The Aegean Cuisine is a service proposal created in one week, as part of the SuSeDe [Sustainable Service Design] 2012 Erasmus intence programme, a joint programme of the Universities of the Aegean [Greece], TU Delft [Netherland], Imagination Lancaster [UK] and Koln International School of Design [Germany]. A team of 6 undergraduate, postgraduate and PhD students researched, analysed, synthesised and designed a service proposal for the Aegean Cuisine initiative. Team members Hijeen Choi [KR], Rachel Jiang [CN], Simeon Johannes [DE], Vanessa Karaoglou [GR], Yorgos Laftsis-Skretas [GR], Dimitris Niavis [GR]. The Aegean Cuisine initiative (a system of participating members of the Southern Aegean islands [Greece] that wish to offer tourists the Aegean emotion and experience) was created to exploit the very rich wine and food gastronomy of the Aegean, in order to benefit the enhancement and promotion of locally produced goods, but also the creation and promotion of tourism to the islands. Aegean Cuisine is a creation of the Center for Business & Technological Development of South Aegean (KETA of South Aegean) implemented in close cooperation with the Chambers of Commerce of the Cyclades and the Dodecanese. It’s a campaign with mission to show and share the unique cultural and culinary heritage of the Aegean islands.

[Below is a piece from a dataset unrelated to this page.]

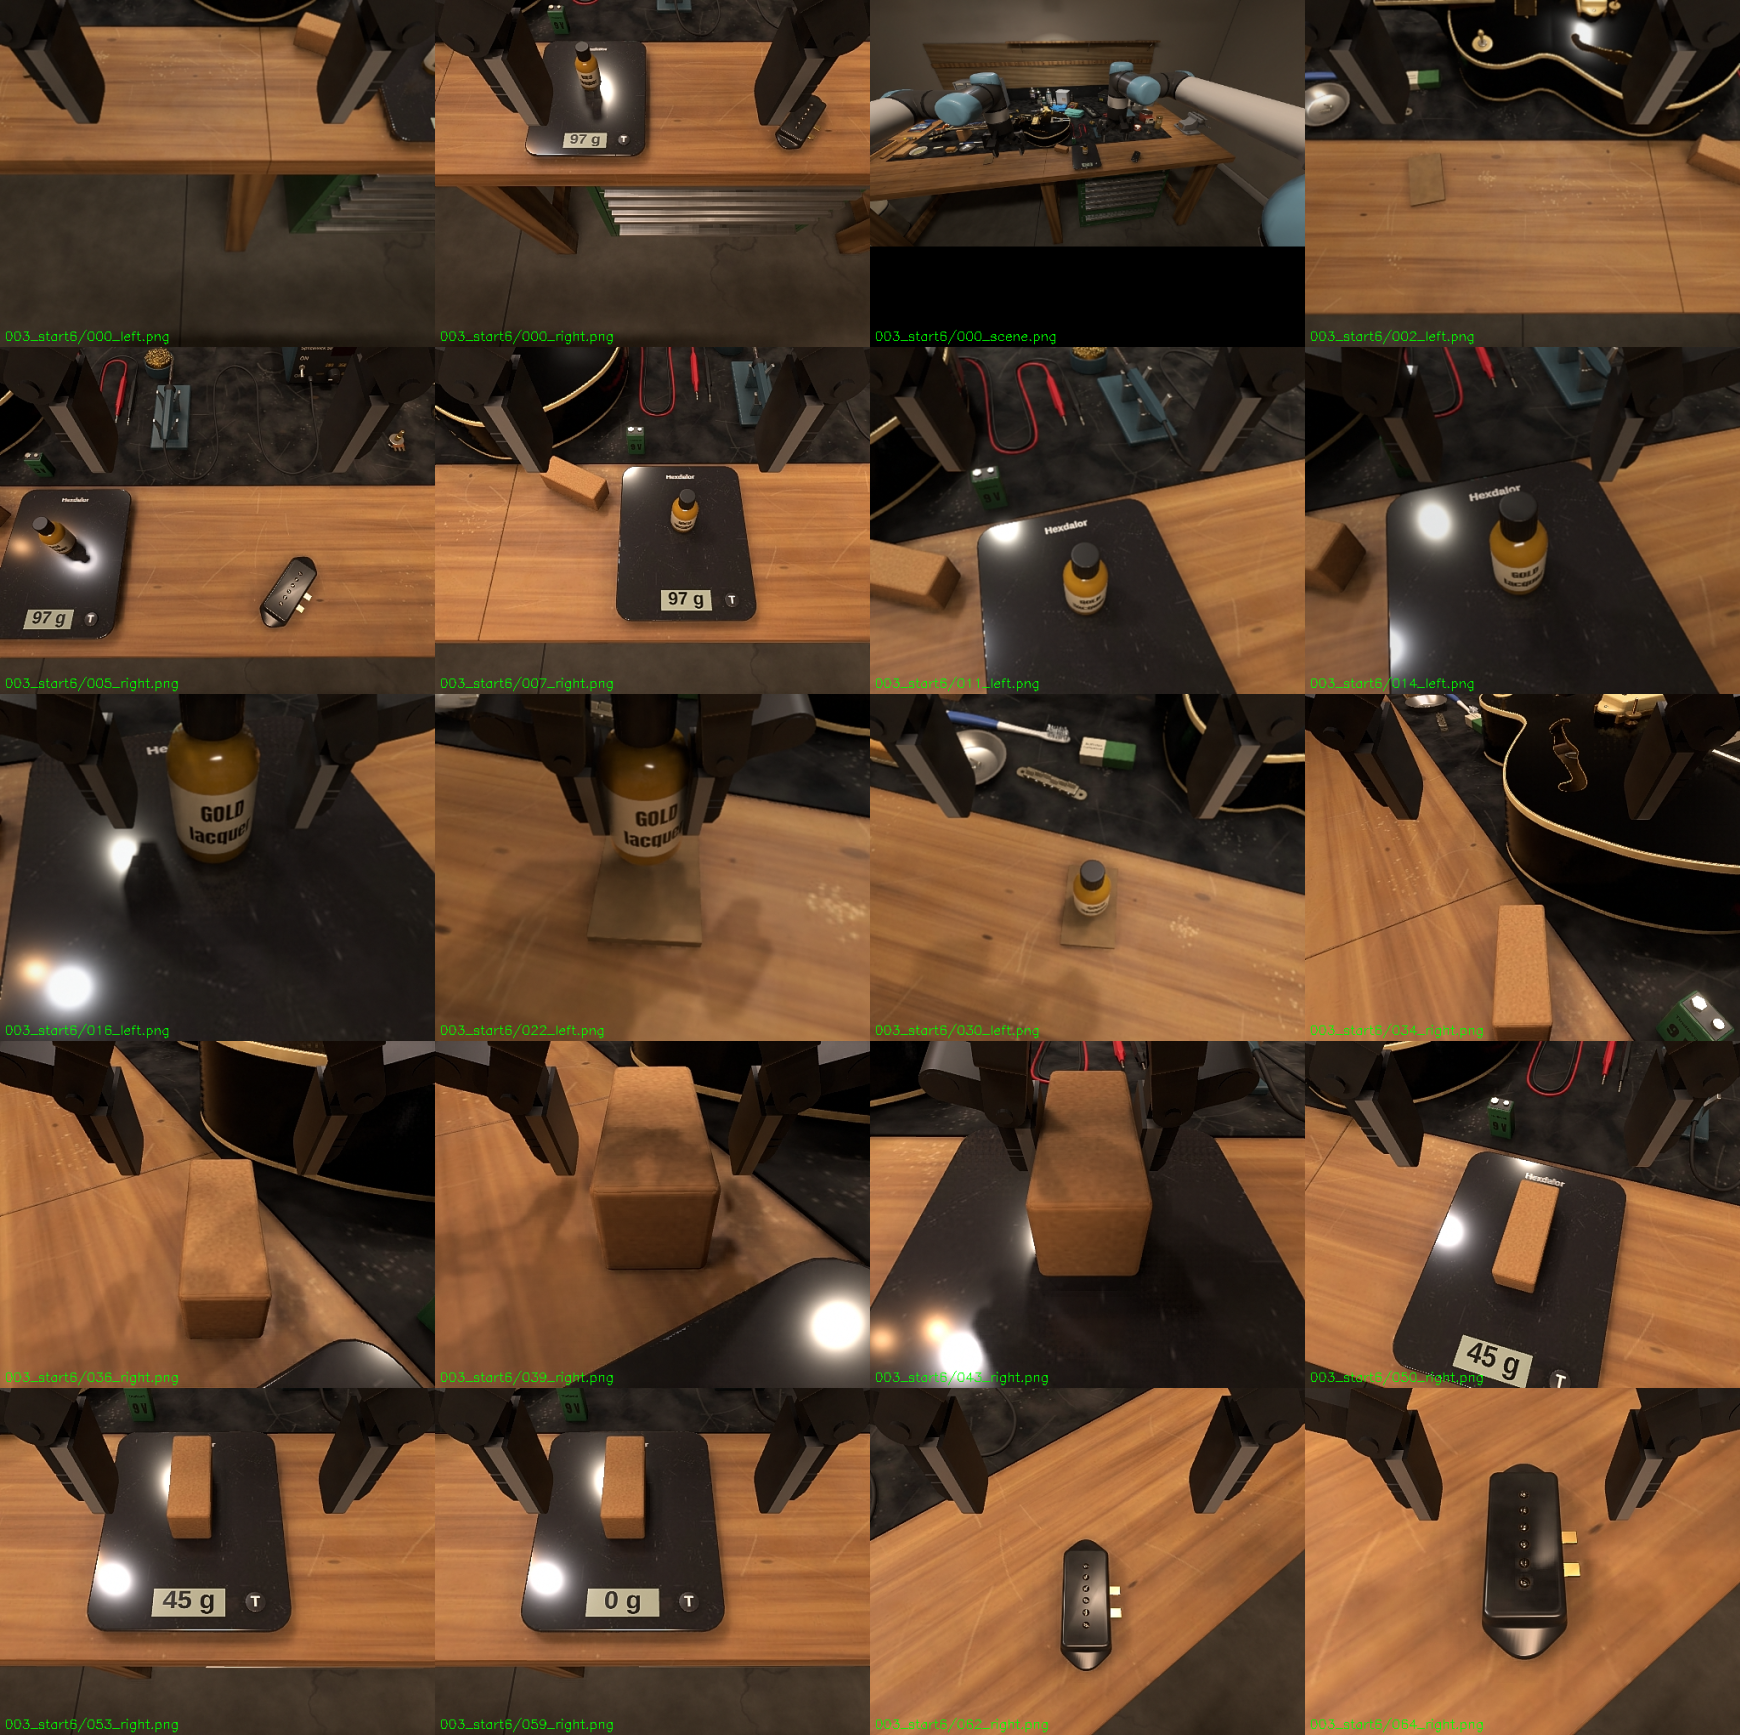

Our first objective was to get to know what the Aegean Cuisine is and how its stakeholders perceive it.
An intensive research phase took place, during which we tried to evaluate the opinions of different stakeholders about the Aegean Cuisine, as well as their concerns.
 
We clarified the problem area from the perspective of the stakeholders and understood the complexity of the context that we had to design for, based on sustainability criteria.
Thus, we initiated the Aegean Cuisine Cooperative, with the main objective to increase organic and local production.
 
Thank you!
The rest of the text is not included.